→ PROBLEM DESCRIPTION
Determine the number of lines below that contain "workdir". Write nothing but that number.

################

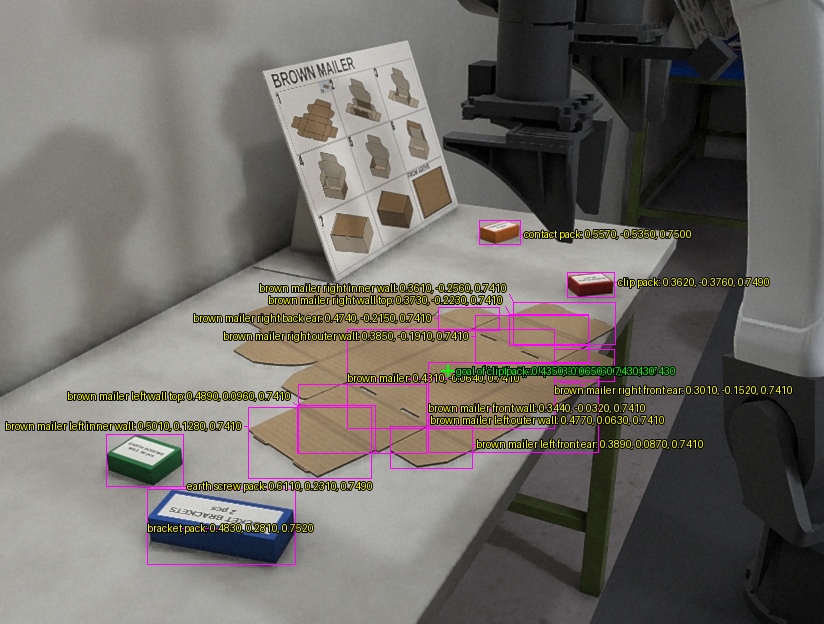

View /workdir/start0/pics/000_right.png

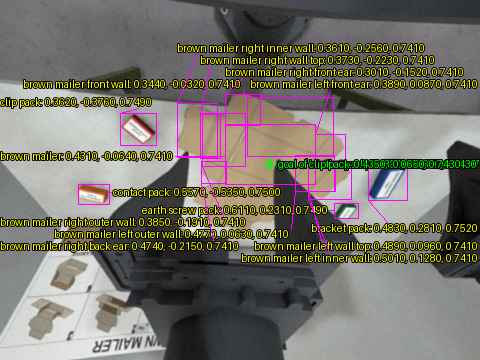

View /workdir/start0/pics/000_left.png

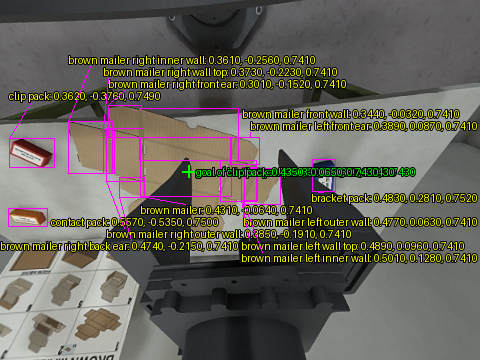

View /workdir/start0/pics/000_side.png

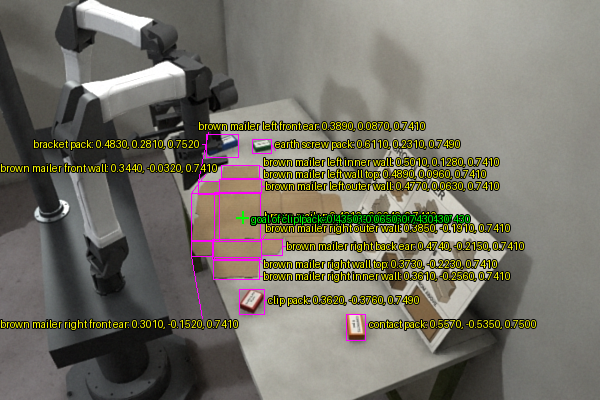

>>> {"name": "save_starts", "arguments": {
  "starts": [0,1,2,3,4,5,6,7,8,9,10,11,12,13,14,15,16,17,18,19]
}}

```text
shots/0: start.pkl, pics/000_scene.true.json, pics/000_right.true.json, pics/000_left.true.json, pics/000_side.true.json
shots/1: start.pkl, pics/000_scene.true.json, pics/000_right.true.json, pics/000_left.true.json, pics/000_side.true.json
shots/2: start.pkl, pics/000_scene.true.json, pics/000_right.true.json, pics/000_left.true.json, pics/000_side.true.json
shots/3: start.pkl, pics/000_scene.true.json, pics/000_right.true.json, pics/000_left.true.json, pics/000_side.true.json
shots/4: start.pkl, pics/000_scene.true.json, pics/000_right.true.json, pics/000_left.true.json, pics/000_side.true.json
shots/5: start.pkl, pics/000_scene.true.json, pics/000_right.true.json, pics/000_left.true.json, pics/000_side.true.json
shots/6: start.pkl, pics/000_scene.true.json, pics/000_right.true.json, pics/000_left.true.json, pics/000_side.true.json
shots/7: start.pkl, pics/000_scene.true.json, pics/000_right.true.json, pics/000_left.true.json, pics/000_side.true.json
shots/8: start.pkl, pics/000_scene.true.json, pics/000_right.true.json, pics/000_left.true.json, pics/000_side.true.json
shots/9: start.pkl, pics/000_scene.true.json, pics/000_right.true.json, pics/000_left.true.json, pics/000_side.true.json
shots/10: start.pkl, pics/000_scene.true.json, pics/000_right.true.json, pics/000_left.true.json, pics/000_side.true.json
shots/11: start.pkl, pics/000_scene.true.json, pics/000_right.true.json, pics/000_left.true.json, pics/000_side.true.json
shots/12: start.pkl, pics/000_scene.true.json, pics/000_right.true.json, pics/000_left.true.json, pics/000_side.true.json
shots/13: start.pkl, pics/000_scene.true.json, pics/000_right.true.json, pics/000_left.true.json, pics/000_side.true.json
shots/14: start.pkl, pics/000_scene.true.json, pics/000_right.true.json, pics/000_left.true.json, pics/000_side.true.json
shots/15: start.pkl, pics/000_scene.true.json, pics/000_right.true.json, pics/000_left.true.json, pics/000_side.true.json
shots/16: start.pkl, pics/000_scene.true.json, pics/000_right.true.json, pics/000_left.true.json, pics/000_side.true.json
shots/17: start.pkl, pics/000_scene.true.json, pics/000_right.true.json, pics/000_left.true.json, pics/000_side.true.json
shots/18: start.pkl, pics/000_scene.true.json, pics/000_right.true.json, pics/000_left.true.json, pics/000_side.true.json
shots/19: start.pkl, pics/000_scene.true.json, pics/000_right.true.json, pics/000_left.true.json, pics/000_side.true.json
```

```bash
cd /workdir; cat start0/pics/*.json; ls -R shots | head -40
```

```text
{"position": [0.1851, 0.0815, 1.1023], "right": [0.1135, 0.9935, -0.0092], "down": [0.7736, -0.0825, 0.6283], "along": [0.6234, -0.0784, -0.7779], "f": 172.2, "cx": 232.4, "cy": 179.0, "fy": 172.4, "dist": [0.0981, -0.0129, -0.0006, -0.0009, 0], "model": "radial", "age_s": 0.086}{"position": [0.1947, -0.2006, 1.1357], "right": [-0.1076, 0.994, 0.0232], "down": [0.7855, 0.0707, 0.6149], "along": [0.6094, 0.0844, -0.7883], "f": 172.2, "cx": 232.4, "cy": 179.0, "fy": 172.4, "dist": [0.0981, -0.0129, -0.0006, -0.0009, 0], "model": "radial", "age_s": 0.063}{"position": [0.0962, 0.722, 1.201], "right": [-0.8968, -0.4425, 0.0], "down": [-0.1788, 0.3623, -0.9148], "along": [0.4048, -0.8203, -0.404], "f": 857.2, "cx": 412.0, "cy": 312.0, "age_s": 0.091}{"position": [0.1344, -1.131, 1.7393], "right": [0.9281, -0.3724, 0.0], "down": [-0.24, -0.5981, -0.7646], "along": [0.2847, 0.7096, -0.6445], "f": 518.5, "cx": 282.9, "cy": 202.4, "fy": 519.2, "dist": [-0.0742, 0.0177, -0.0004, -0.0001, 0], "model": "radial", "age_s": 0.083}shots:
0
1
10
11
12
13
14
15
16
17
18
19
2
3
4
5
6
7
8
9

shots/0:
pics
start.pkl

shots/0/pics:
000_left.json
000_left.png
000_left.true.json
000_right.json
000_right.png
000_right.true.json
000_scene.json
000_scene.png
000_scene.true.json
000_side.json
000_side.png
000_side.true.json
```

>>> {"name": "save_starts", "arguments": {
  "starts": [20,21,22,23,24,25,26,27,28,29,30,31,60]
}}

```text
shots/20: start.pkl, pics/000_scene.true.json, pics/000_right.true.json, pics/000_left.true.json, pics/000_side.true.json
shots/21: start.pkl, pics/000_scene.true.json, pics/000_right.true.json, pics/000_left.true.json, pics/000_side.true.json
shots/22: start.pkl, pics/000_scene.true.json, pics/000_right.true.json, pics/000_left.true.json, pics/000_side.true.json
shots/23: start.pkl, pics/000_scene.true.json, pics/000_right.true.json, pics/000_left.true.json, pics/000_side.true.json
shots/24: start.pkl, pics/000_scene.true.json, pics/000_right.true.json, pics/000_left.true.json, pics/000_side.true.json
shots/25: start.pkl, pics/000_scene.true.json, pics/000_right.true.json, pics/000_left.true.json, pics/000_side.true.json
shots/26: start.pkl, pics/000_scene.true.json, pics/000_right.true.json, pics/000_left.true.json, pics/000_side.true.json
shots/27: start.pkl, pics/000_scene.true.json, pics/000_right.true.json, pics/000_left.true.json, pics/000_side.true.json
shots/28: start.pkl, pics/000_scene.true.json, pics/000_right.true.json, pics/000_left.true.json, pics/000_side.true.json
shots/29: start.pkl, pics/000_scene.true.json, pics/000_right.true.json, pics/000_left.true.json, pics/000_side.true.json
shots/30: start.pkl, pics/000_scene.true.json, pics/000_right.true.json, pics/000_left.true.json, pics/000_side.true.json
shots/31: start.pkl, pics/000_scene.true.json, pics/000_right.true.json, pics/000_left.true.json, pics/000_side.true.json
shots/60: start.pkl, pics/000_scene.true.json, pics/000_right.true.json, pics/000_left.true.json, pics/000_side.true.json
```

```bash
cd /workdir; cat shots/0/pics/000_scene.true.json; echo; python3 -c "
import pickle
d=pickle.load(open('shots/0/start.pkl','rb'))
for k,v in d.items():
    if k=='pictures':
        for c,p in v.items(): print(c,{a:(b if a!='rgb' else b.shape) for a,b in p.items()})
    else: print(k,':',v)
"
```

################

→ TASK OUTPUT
5